Somewhere over the Atlantic right now, a Dutch passenger is reading a paperback in economy class, unremarkable in every way - except for the pistol concealed under his jacket and the threat assessment that put him on this particular flight. He works for the Brigade Speciale Beveiligingsopdrachten, the BSB, and the airline does not know which seat he is in. Neither do the people he is watching. Since 2004, the BSB has run the Dutch sky marshal program from a quiet headquarters in the woods outside Utrecht, and that program is only one of the things this unit does in the dark.
The BSB exists because eleven Israeli athletes died in Munich in 1972. The massacre at the Olympic Village convinced every European government that ordinary police could not handle a hostage standoff with trained terrorists, and one after another the continent's countries built specialized units to close the gap. The Netherlands raised several of these new Bijzondere Bijstandseenheden - Special Support Units - drawing on marines, regular police, and Marechaussee snipers. But Marechaussee command noticed a problem hiding in the new architecture. The elite units could only be activated during an active terrorist threat. The day-to-day work of guarding ministers, escorting gold, watching organized crime - that fell into a gap nothing was designed to fill. In 1975 the BSB was created to fill it. The very first class of operators trained under West Germany's GSG 9, the unit forged by the same massacre, and in 1976 the BSB went operational with just twenty-four men.
The brigade's home sits on what used to be a piece of the Cold War. Soesterberg Air Base, just east of Utrecht near the hamlet of Huis ter Heide, hosted United States Air Force fighters for decades under the cover name Camp New Amsterdam. American F-15s once scrambled from this runway. When the base closed and the Americans went home, the woods stayed and the buildings stayed, and in 2015 the BSB took possession of a new headquarters on the grounds. Photographs from that year show operators abseiling down the side of the new building - a publicity image with a quiet message about what happens inside. The fields around the base are now part of a nature area, but the perimeter where the brigade trains is not on any tourist map.
The BSB lives behind three doors. The Security Division supplies the close-protection details that follow Dutch and foreign military officials through high-risk capitals. Where the National Police's diplomatic-security service trains for routine threat environments, the BSB specializes in places where the risk has already arrived - the Dutch ambassador in Baghdad, the embassy in Kabul, the visiting general in a country the Foreign Ministry calls unstable. Behind the second door is the Observation Team. Operators trail people for weeks, sometimes longer, building what the trade calls a pattern of life. Unlike their intelligence-service counterparts in the AIVD, BSB observers are always armed. The third door opens onto the Arrest Team, established in 1994, the people the Marechaussee sends when the suspect is military, or armed, or both.

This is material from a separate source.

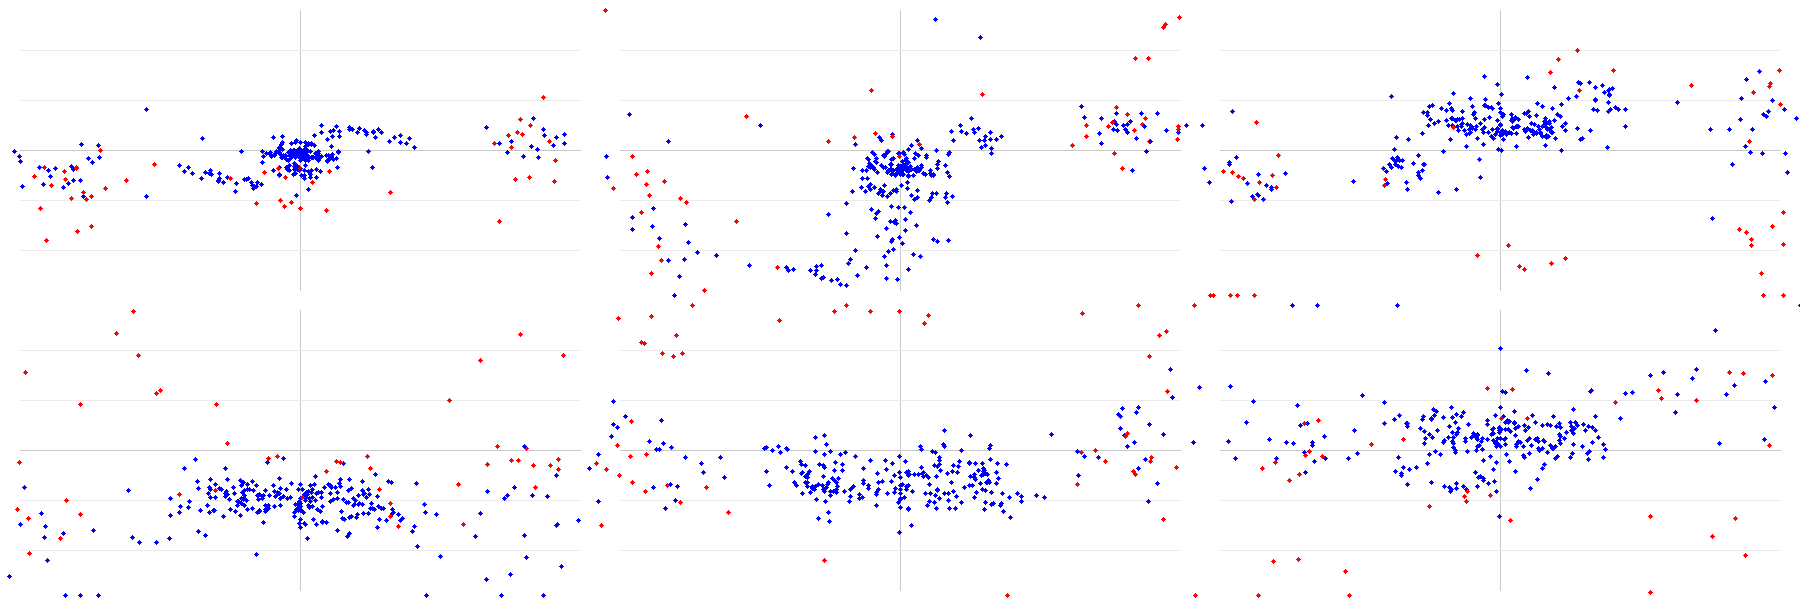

Two assignments capture the strange shape of the BSB's work. When the Dutch central bank moves gold - heavy pallets of bullion through the streets of Amsterdam - BSB operators in tactical gear travel with the convoy. Photographs from a 2020 transfer show them standing on a quiet plaza, weapons ready, while a forklift handles a ton of metal worth more than most lives. The other assignment is more politically charged. In March 2017 the brigade quietly took over the personal protection of Geert Wilders, the divisive Dutch politician who has lived under permanent threat for nearly two decades, after two officers from the National Police's protection service were accused of leaking sensitive information about his security arrangements. The Marechaussee, being a military body, runs to different rules. A leak from inside the BSB has not been reported.
The BSB was designed as a bridge - that was the word the Marechaussee used in 1975, and it still fits. On one side stand regular police, equipped to keep order in the daylight. On the other stand the Marines' M-Squadron and the rest of the country's special-operations apparatus, kept in reserve for the worst nights. The BSB lives in the middle, doing the work no one else is trained for and almost no one knows about. From cruising altitude over Utrecht, the headquarters near Huis ter Heide is just a cluster of low buildings among the trees of the old air base. From inside the perimeter, it is the operational heart of a 24-hour Dutch security system most Dutch people will never see.
Located at 52.12 degrees N, 5.26 degrees E, in the wooded country east of Utrecht near the former Soesterberg Air Base. The brigade's headquarters at Camp New Amsterdam sits about 12 km northeast of Utrecht city center. Best viewing altitude 3,000 to 5,000 feet. Nearest airports: Hilversum (EHHV) about 12 km north, Lelystad (EHLE) to the northeast, and Schiphol (EHAM) about 50 km west. Soesterberg's old runway is still clearly visible as a long straight scar through the surrounding forest.